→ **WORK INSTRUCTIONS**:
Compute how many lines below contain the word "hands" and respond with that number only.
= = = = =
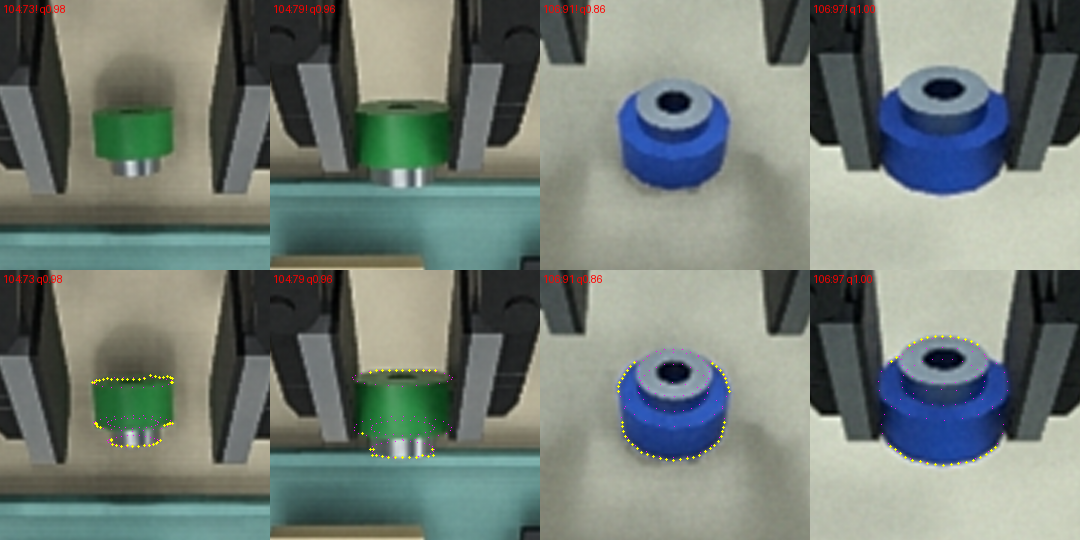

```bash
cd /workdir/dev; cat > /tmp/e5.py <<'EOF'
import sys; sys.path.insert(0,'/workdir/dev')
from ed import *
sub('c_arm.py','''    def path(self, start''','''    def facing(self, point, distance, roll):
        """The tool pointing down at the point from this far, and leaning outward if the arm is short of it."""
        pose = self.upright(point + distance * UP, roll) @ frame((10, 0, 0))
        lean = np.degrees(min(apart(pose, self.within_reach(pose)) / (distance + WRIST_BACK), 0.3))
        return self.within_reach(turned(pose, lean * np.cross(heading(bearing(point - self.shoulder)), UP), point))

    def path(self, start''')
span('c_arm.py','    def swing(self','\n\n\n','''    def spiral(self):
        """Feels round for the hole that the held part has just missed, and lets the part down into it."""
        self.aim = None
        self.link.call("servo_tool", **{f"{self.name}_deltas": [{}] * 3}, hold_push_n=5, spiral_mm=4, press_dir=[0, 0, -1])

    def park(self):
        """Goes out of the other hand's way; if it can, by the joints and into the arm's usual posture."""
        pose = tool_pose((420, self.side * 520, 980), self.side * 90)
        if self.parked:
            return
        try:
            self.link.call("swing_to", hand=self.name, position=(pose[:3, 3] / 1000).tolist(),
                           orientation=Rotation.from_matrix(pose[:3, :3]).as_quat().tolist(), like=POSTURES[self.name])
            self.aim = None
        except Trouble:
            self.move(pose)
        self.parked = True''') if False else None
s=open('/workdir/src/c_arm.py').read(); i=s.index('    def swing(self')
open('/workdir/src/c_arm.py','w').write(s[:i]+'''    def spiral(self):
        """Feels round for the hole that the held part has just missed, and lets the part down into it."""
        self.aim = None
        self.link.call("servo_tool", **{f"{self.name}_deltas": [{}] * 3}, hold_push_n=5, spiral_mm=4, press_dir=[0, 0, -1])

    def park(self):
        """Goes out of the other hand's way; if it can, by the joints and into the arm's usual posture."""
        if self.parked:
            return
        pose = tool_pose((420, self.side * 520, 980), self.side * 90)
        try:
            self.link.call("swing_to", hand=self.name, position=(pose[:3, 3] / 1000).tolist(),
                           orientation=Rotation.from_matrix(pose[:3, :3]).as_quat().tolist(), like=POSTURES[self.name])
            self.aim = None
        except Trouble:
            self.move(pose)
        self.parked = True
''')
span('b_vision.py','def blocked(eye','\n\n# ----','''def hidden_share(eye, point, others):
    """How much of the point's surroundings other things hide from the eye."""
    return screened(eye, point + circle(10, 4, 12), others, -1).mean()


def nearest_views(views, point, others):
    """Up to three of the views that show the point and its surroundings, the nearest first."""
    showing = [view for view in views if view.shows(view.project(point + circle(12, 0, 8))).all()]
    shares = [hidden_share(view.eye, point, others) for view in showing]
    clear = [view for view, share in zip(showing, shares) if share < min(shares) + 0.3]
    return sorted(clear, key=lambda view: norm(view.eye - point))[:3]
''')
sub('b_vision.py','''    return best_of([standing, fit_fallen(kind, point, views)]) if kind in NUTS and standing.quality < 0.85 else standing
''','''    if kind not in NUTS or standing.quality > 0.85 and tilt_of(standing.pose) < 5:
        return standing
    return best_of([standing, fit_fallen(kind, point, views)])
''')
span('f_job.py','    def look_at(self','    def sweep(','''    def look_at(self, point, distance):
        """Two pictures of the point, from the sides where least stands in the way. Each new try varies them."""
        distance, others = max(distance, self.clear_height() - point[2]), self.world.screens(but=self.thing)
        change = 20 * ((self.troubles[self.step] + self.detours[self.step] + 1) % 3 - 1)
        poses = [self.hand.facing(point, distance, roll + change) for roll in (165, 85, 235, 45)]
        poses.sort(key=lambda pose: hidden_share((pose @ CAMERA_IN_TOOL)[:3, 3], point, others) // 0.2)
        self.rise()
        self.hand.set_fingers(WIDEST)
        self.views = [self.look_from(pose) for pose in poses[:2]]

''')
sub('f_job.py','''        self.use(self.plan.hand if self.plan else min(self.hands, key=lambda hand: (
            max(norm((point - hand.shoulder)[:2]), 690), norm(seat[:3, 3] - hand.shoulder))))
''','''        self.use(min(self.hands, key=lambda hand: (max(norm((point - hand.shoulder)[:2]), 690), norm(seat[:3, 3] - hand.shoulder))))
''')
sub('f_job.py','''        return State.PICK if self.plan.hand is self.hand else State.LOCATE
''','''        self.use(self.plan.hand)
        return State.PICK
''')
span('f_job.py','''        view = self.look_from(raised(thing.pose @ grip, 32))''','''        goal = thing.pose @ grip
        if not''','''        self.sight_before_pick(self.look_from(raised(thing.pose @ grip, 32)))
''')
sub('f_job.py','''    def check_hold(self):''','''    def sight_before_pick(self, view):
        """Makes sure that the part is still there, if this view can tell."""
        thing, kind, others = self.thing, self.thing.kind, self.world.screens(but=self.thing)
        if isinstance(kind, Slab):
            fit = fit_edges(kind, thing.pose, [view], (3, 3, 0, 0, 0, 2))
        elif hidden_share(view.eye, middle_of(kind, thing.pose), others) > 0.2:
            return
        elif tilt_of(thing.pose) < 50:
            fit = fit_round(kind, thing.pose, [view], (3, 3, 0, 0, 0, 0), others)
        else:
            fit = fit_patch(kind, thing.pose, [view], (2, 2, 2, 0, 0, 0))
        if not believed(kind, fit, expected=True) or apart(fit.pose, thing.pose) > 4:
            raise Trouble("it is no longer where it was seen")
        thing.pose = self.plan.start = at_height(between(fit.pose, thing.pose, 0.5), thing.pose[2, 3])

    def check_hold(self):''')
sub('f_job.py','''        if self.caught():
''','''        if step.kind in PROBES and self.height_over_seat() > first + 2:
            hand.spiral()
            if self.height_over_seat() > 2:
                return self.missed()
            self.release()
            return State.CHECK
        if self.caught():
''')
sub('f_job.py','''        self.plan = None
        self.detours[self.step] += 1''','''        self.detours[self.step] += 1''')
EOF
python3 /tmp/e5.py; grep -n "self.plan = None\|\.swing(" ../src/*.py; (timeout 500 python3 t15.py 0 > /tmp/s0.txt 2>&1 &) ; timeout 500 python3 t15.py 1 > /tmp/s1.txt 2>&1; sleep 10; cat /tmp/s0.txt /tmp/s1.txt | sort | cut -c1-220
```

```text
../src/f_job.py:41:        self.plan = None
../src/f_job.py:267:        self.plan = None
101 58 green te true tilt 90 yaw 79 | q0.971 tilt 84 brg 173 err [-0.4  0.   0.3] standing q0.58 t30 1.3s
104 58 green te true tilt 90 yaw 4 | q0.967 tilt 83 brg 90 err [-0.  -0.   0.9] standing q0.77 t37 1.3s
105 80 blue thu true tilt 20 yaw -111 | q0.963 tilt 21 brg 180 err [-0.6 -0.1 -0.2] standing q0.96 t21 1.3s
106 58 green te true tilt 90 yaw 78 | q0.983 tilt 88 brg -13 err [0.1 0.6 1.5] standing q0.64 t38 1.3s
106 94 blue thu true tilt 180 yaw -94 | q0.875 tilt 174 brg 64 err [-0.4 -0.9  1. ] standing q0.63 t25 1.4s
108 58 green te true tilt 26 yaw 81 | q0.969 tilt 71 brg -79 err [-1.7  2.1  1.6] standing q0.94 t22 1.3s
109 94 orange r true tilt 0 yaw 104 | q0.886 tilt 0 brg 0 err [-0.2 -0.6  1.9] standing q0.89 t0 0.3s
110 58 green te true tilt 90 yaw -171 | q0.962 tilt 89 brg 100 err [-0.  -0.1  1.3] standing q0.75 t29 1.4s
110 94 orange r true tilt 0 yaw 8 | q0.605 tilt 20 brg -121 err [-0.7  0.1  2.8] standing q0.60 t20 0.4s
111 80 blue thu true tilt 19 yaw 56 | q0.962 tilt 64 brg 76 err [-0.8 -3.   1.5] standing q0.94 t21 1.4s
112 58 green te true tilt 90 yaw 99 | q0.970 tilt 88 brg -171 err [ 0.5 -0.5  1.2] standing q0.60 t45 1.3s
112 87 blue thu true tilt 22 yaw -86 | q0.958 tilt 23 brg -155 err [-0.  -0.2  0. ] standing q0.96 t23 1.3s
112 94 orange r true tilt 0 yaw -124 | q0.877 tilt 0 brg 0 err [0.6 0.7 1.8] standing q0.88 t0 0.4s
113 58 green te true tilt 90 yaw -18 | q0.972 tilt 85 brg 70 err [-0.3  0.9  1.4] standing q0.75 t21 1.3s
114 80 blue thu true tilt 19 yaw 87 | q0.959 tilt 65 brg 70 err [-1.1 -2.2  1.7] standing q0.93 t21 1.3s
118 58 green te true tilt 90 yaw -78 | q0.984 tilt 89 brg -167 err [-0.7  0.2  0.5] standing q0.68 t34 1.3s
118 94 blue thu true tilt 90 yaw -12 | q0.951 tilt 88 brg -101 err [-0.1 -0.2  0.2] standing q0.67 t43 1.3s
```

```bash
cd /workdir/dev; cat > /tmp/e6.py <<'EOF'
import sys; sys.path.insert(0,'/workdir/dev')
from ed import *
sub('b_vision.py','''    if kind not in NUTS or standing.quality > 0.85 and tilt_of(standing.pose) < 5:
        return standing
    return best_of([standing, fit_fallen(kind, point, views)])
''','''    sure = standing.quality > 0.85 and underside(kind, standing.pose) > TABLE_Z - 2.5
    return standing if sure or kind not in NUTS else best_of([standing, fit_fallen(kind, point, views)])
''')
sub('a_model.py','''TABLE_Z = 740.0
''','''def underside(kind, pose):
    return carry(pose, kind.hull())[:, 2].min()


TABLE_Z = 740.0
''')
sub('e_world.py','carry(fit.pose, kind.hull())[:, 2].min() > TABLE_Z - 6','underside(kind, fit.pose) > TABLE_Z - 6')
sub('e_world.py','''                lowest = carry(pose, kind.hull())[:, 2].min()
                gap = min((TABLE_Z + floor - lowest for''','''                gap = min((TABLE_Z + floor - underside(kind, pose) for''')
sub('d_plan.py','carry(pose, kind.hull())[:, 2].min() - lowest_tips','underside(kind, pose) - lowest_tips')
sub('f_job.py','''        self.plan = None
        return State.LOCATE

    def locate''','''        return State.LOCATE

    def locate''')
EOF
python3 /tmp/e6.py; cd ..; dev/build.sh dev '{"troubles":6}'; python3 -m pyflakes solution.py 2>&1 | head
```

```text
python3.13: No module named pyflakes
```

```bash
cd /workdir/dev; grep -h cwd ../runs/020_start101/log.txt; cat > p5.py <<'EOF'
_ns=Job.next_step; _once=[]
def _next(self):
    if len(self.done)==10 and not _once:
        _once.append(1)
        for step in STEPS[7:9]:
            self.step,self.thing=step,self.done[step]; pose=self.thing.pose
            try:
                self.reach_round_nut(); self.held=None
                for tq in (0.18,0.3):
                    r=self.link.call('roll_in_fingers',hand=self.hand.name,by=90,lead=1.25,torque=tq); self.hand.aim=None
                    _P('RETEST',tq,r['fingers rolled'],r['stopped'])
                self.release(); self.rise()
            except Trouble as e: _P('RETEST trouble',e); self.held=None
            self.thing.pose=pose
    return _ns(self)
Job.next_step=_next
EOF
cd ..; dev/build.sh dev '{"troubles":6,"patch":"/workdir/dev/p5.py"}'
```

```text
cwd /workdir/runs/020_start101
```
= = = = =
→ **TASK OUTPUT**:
2